We cherish the First Amendment here, and speech is protected, but speech that gets close to conduct and is threatening is in another category. And in the United States, we can go after it, and we should. Because hate-filled, threatening speech is all too prevalent and very damaging. This is another area in which voting really matters because who we have as judges, prosecutors, elected officials really matters. You need people who are committed to this. So, my last point is strengthening our belief in the collective good. You know, President Kennedy said this famous phrase so long ago, ask not what your country can do for you, ask what you can do for the country. We’ve walked back from that. We’re very self-absorbed as a country, in my opinion. There’s not enough willingness to say, I’m putting my own interests aside for the common good of my community, of my city, of my state, of my country. Everything is not about me.
We try to teach our children this, but then we see that as a society, we are not equally committed to it.

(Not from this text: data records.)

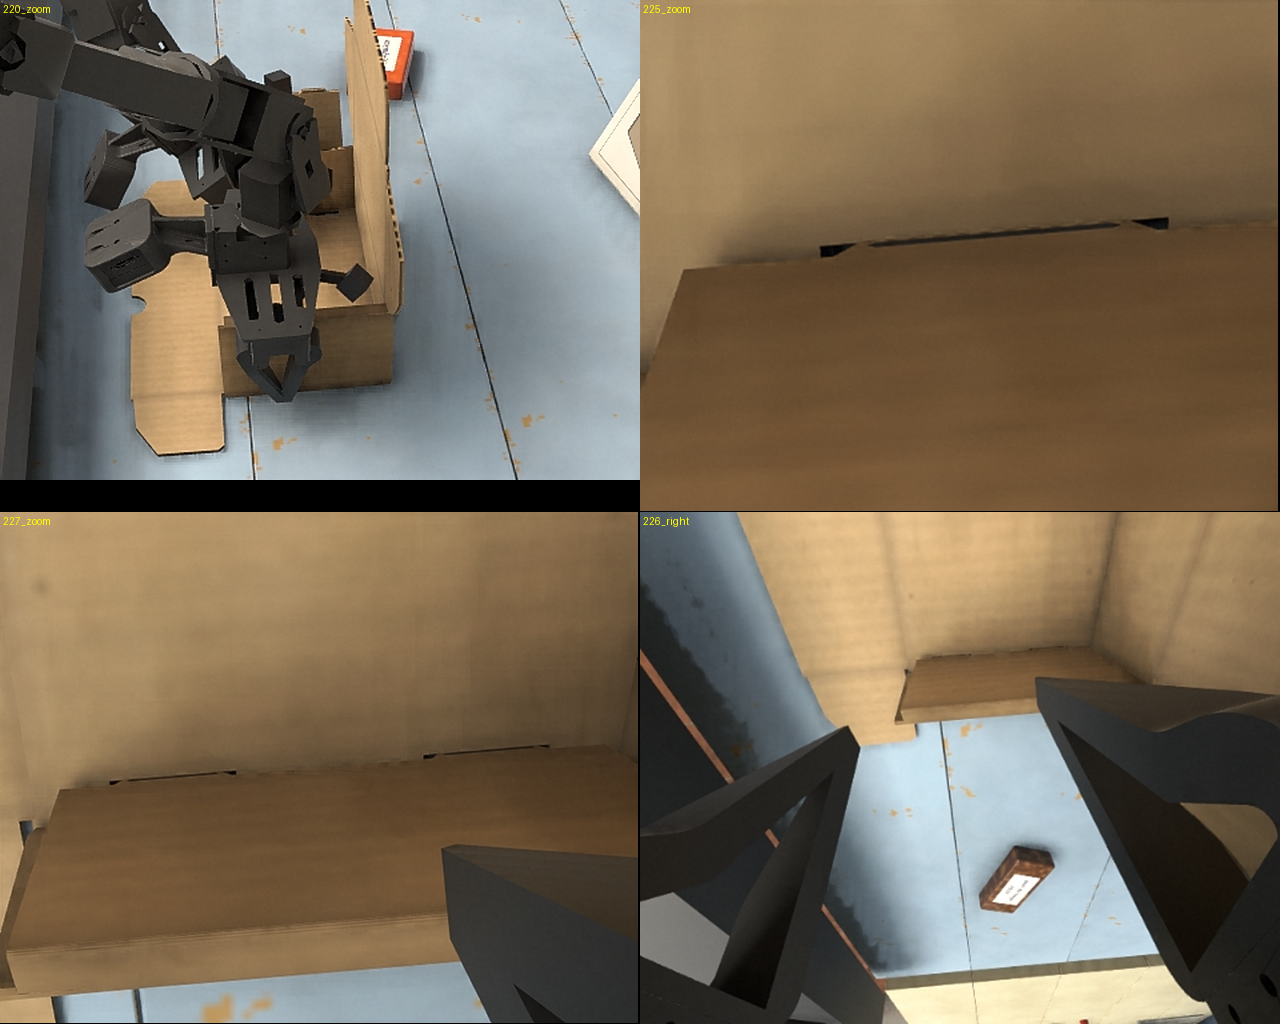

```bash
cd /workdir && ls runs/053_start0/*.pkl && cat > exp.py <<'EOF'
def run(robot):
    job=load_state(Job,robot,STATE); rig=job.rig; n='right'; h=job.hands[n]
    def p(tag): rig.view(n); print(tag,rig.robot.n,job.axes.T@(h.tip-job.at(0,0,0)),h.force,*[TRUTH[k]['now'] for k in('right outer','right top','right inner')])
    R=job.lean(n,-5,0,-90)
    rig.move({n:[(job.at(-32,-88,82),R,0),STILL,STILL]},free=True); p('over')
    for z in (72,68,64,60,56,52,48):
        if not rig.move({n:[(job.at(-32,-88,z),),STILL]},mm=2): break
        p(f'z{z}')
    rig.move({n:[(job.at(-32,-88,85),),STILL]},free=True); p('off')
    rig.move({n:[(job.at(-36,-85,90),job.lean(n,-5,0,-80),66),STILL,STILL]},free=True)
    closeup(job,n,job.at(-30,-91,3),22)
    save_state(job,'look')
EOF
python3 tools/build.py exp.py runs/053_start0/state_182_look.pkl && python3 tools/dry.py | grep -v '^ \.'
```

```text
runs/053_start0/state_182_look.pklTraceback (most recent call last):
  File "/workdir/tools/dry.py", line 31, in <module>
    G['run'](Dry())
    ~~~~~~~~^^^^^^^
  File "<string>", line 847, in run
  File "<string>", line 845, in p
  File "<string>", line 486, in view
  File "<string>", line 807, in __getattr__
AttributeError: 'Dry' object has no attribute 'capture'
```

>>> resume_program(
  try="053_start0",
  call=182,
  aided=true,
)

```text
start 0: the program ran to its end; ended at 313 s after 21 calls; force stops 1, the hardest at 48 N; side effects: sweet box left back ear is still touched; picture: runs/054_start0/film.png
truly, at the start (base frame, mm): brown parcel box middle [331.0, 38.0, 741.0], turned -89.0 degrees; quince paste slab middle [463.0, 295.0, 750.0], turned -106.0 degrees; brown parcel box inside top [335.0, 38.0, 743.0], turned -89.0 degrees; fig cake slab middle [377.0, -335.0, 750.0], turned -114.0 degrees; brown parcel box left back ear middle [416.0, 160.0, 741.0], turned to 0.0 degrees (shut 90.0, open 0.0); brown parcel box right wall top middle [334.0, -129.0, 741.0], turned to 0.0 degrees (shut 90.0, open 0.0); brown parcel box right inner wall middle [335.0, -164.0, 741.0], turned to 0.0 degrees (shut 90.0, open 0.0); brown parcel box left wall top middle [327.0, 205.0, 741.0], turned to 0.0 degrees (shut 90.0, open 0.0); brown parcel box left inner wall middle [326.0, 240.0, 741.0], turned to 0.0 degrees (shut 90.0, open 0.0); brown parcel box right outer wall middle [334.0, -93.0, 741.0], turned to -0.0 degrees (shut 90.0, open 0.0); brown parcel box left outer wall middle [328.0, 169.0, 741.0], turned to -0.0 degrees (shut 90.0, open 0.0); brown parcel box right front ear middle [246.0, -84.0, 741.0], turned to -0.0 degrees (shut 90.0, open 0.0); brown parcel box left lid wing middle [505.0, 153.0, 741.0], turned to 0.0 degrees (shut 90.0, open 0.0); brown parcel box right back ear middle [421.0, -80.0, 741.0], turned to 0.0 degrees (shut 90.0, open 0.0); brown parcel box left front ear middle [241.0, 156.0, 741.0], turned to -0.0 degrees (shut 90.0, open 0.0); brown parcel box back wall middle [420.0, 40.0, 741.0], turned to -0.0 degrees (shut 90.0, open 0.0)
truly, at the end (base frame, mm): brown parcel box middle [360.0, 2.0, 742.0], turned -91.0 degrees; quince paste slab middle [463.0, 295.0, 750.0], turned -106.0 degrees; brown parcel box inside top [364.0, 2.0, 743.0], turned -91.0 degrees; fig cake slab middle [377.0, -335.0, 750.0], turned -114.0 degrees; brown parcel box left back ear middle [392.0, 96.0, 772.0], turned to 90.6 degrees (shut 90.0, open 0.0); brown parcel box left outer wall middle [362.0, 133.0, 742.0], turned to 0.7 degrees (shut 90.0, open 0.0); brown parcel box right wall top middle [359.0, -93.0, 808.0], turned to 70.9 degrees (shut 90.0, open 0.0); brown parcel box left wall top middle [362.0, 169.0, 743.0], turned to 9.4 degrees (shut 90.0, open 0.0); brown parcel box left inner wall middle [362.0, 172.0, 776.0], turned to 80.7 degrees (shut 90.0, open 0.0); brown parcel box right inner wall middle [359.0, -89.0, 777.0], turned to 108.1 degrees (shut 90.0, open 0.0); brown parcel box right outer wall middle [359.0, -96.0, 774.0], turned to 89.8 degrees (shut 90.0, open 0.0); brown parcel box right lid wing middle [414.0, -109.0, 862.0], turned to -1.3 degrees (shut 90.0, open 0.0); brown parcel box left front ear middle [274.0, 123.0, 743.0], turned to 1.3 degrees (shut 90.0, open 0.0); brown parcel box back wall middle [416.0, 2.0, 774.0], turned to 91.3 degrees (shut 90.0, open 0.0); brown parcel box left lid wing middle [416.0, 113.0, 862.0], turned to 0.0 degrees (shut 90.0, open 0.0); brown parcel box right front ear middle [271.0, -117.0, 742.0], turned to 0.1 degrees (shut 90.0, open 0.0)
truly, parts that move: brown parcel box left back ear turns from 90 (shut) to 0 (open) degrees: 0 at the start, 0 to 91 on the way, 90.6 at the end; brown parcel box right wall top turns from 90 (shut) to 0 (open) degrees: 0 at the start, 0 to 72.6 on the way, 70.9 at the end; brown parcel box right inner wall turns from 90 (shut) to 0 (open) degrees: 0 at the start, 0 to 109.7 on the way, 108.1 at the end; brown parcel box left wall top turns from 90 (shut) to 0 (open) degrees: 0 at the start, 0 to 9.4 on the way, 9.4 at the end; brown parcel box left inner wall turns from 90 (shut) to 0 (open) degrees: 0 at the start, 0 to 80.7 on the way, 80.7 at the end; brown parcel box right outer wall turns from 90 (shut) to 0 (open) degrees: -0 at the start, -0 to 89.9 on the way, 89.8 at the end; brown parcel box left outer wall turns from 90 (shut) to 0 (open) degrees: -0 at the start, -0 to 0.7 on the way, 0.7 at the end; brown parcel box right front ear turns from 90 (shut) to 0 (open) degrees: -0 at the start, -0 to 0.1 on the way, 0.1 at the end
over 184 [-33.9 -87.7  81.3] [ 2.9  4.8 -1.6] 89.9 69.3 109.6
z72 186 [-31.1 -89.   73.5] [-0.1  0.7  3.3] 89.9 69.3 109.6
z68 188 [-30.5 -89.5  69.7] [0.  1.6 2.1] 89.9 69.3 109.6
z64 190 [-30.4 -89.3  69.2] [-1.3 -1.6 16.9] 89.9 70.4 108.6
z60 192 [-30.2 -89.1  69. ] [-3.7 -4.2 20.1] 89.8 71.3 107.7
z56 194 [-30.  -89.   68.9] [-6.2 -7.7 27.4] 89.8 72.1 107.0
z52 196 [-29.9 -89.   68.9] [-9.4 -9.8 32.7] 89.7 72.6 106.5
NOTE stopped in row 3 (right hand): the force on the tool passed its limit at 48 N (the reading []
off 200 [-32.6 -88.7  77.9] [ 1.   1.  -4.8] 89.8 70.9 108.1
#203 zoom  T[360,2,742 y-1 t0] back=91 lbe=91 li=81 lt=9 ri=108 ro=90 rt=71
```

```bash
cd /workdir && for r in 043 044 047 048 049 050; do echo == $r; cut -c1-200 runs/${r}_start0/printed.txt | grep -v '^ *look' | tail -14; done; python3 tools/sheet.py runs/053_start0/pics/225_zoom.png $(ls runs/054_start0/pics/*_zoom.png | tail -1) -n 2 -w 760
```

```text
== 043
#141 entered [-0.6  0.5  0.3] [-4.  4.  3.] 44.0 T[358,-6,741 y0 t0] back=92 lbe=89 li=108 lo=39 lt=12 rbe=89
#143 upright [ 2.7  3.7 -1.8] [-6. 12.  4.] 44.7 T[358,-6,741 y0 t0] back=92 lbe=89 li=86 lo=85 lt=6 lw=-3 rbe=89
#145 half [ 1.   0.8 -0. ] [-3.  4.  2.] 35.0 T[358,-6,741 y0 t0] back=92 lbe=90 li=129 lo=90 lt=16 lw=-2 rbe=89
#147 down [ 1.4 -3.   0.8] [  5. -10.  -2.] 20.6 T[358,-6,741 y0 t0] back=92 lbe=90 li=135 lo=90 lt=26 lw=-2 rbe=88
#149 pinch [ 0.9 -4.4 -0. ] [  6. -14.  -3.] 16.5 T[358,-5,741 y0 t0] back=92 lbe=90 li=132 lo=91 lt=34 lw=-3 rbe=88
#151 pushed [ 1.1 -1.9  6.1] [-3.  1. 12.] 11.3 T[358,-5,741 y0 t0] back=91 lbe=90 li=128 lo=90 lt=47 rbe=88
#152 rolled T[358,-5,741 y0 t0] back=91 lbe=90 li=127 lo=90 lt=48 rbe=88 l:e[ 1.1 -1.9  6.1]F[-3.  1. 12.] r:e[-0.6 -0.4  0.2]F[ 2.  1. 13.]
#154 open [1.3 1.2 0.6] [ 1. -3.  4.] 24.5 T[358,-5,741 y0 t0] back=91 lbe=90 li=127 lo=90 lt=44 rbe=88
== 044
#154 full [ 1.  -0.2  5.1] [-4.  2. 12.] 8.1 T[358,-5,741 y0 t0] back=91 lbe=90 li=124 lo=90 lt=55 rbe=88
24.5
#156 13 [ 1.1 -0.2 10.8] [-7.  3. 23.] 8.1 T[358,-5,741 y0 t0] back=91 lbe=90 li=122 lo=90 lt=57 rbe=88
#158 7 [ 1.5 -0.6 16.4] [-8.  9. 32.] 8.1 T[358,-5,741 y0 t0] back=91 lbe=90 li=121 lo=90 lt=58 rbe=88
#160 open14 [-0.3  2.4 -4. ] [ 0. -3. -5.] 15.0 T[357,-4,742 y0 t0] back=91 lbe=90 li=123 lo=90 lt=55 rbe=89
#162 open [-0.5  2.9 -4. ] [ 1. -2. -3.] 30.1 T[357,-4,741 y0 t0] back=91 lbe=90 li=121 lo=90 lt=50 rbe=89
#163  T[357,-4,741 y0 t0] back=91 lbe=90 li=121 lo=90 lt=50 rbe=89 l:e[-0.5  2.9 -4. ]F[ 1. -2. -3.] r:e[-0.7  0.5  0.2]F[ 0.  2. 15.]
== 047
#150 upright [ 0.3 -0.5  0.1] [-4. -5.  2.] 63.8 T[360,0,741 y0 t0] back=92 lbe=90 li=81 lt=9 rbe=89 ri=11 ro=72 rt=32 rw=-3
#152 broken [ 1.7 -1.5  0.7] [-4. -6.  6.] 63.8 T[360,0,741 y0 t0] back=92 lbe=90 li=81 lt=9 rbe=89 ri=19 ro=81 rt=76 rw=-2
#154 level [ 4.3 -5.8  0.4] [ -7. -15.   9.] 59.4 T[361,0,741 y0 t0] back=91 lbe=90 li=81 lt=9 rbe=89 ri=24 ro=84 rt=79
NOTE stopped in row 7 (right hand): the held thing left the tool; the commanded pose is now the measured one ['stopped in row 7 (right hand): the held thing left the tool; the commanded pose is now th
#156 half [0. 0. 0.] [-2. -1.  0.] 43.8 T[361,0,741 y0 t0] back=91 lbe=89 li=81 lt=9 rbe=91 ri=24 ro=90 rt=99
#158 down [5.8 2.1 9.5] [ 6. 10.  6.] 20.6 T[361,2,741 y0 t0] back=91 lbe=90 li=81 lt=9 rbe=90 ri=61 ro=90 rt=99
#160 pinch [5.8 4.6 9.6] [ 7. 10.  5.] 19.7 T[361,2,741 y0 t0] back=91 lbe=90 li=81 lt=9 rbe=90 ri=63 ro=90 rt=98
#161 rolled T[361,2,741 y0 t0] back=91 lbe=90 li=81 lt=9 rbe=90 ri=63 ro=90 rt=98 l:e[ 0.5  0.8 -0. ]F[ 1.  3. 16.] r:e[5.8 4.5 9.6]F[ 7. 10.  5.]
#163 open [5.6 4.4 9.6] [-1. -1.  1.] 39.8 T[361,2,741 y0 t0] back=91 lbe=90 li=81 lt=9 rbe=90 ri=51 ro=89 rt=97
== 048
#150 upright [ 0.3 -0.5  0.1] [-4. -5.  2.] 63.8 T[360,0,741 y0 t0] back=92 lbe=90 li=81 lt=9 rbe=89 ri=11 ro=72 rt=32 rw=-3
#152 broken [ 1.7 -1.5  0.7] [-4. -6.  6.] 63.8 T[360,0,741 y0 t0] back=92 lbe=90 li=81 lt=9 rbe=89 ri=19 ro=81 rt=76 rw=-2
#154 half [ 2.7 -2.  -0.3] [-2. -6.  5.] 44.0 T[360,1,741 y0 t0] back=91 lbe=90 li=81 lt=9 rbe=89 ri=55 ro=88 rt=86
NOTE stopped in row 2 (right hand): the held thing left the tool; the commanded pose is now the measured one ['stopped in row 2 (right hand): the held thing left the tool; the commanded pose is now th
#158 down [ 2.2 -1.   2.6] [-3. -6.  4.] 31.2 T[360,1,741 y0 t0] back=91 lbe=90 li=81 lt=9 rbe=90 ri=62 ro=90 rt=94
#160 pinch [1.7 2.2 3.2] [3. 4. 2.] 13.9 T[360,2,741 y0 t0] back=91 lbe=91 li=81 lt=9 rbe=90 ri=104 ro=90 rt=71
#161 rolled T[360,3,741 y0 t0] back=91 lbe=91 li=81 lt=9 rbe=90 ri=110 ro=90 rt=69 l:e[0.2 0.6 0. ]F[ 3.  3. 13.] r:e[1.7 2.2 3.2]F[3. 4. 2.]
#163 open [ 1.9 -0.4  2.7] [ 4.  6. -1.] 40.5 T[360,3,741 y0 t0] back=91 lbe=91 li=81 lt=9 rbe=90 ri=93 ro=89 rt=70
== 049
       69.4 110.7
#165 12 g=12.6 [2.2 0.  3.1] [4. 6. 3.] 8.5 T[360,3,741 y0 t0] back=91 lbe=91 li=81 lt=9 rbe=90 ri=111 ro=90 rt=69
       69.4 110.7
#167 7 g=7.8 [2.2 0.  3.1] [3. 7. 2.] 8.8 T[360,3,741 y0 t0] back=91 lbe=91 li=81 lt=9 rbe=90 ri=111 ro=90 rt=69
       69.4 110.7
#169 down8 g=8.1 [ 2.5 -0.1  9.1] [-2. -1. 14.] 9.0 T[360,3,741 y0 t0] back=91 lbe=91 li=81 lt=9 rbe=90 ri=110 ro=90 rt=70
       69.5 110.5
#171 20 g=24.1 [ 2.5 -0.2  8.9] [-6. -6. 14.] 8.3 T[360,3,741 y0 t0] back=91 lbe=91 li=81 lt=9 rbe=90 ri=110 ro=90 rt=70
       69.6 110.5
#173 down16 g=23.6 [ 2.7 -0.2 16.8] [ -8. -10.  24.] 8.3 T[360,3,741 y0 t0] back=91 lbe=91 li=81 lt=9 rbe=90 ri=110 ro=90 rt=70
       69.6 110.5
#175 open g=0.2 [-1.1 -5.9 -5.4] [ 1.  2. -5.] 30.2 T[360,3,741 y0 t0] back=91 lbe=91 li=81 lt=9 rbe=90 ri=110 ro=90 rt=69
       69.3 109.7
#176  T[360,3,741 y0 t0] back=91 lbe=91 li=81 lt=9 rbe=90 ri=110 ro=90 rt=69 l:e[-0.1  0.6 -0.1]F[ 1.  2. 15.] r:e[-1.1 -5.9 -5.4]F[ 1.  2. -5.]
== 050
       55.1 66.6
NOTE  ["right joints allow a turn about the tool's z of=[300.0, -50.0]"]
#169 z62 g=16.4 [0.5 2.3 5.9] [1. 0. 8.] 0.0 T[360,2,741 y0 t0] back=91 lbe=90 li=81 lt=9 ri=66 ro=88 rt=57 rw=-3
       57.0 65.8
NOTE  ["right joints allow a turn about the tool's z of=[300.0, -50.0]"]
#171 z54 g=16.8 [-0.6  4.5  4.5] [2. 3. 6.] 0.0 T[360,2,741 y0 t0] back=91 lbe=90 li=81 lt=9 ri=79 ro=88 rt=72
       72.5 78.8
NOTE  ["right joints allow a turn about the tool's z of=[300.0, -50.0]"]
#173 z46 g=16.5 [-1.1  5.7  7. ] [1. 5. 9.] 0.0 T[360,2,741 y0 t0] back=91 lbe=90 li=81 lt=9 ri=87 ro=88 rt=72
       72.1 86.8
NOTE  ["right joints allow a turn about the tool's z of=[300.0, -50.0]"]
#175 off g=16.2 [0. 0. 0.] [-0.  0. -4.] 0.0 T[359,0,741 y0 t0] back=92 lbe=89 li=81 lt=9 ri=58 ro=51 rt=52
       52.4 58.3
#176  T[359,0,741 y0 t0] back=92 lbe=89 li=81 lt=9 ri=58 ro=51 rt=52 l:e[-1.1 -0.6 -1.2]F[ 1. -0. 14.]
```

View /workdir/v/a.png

In today’s America, some of that has been lost, but I think it’s time to reassert it publicly, to say it loudly, to confront those who are unwilling to accept it. I was out at a train station this morning at 6.30 in the morning, campaigning for office, and there are plenty of people who don’t want to have anything to do with the electoral process. They’re finished with it, it’s terrible, go away, you’re all terrible. If you’re not going to engage in choosing who’s going to represent you, and luckily, we have a system where you can choose whether you like me, you can choose somebody else. This is a right that people died for, and it is a right that matters. And it’s important that we make people understand, from children on up, that this civic life of a common good has value. One, it protects people. We have a society of laws where we try to keep people safe. But for the rest of the world, we’re all in it together.

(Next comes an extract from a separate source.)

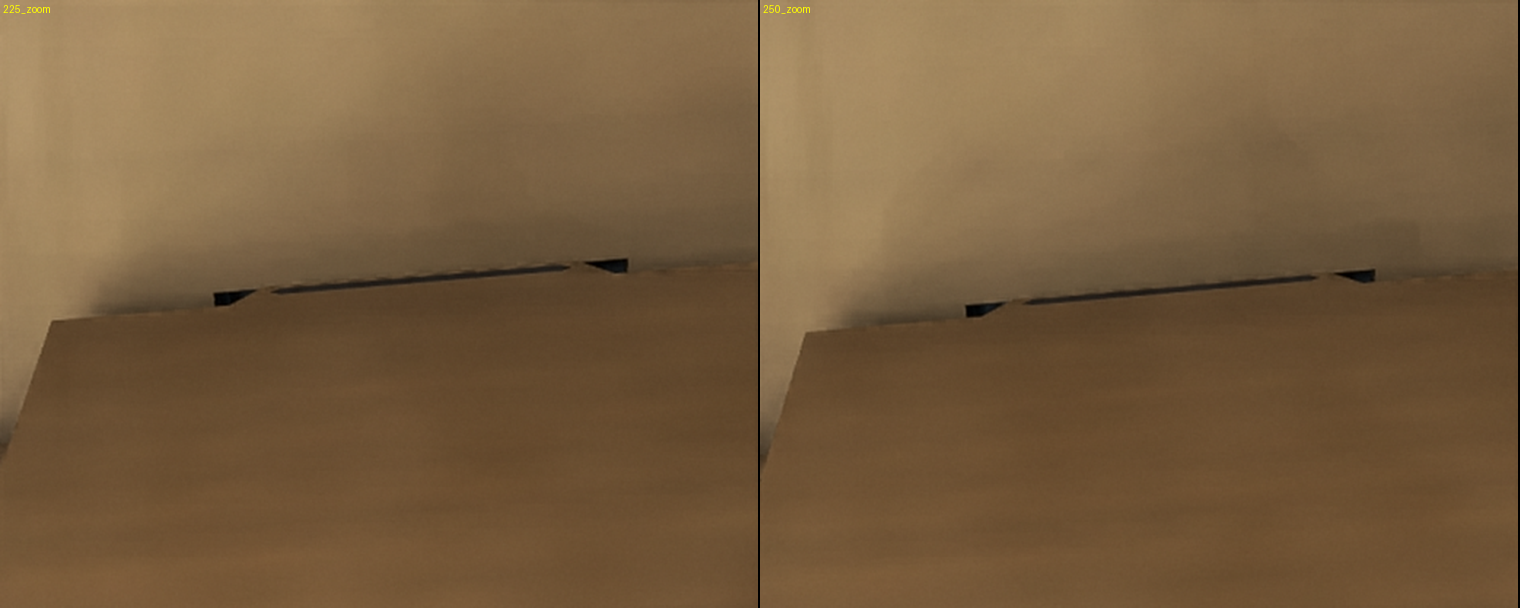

We need a world that accepts and acknowledges the diversity and the threats that hatred and violence pose to our friends and neighbors, to all of us. So, these six steps that I outlined sound so simple but hard to make happen are just my one person’s approach based on a day-to-day life with people with great differences, but much in common. In that way, America is a testing ground for these ideas, because it is so diverse, and it has a commitment to individual freedom. But we have to move forward with the confidence that working together, the ideas of unity, peace, and love, the beating of swords into plowshares, will move us towards a place of peace and away from hatred, violence, ethnic terrorism, religious bigotry, and racism. I’m confident we can get there, and I appreciate the opportunity to speak with you today. Thank you.